1. What are linear equations in two variables?
Ans. Linear equations in two variables are algebraic equations that involve two variables, usually represented as x and y, and have a degree of 1. These equations can be written in the form of ax + by = c, where a, b, and c are constants.
2. How do you solve a pair of linear equations in two variables?
Ans. To solve a pair of linear equations in two variables, we can use various methods such as substitution method, elimination method, and graphical method. These methods involve manipulating the equations to eliminate one variable and solve for the other variable.
3. What is the graphical method for solving a pair of linear equations?
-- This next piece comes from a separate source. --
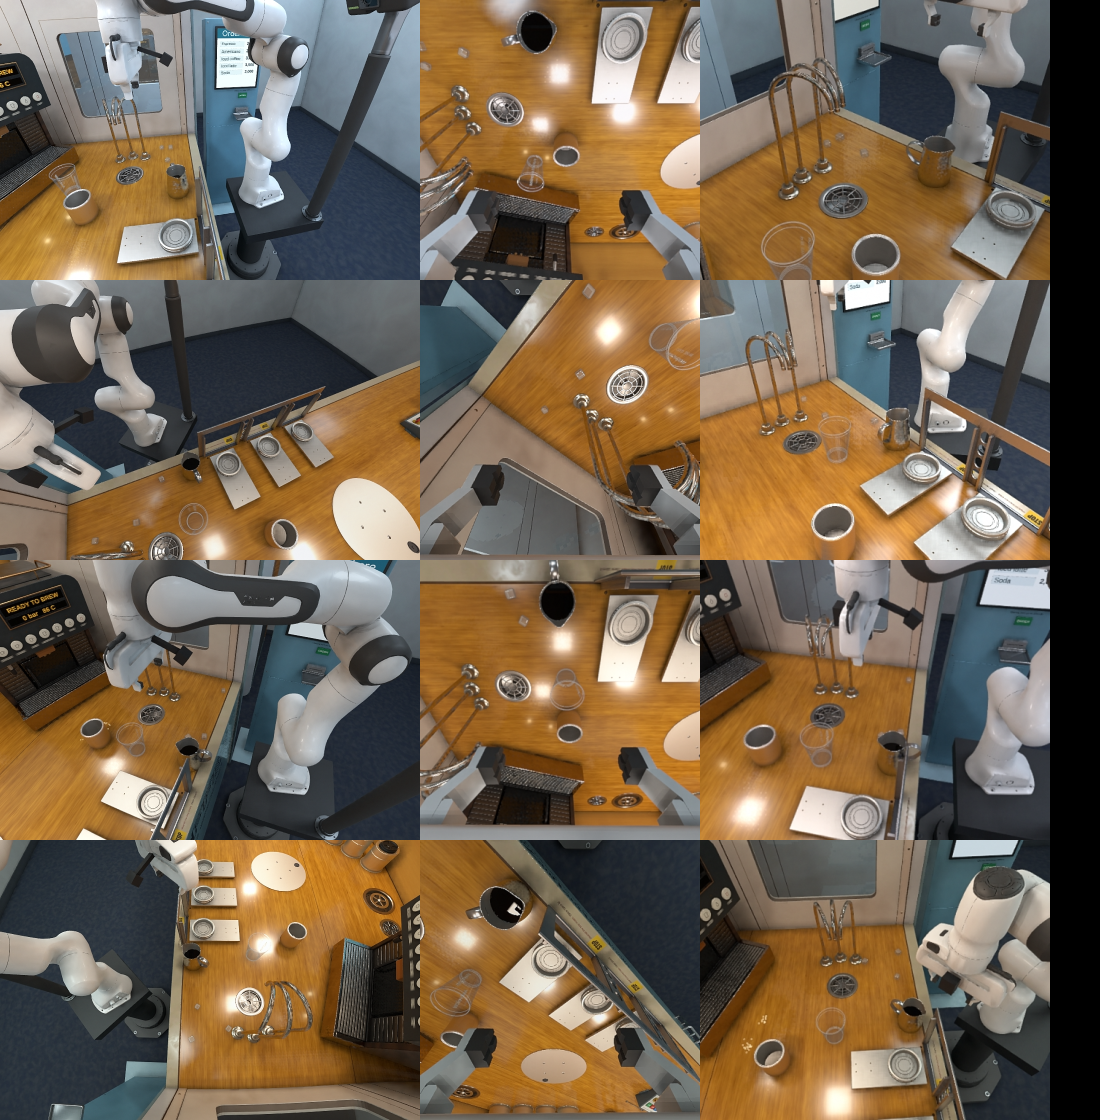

Ans. The graphical method involves representing each equation as a straight line on a coordinate plane and finding the point of intersection of these lines. The coordinates of the point of intersection give the solution to the pair of linear equations.
4. Can a pair of linear equations have more than one solution?
Ans. Yes, a pair of linear equations can have more than one solution. If the two equations represent the same line, then they have infinitely many solutions. If the two equations represent parallel lines, then they have no common solution.
5. How can we check the consistency and inconsistency of a pair of linear equations?
Ans. To check the consistency and inconsistency of a pair of linear equations, we can compare the slopes and intercepts of the lines represented by the equations. If the slopes are equal and the intercepts are not equal, the equations are inconsistent and have no common solution. If the slopes and intercepts are equal, the equations are consistent and have infinitely many solutions.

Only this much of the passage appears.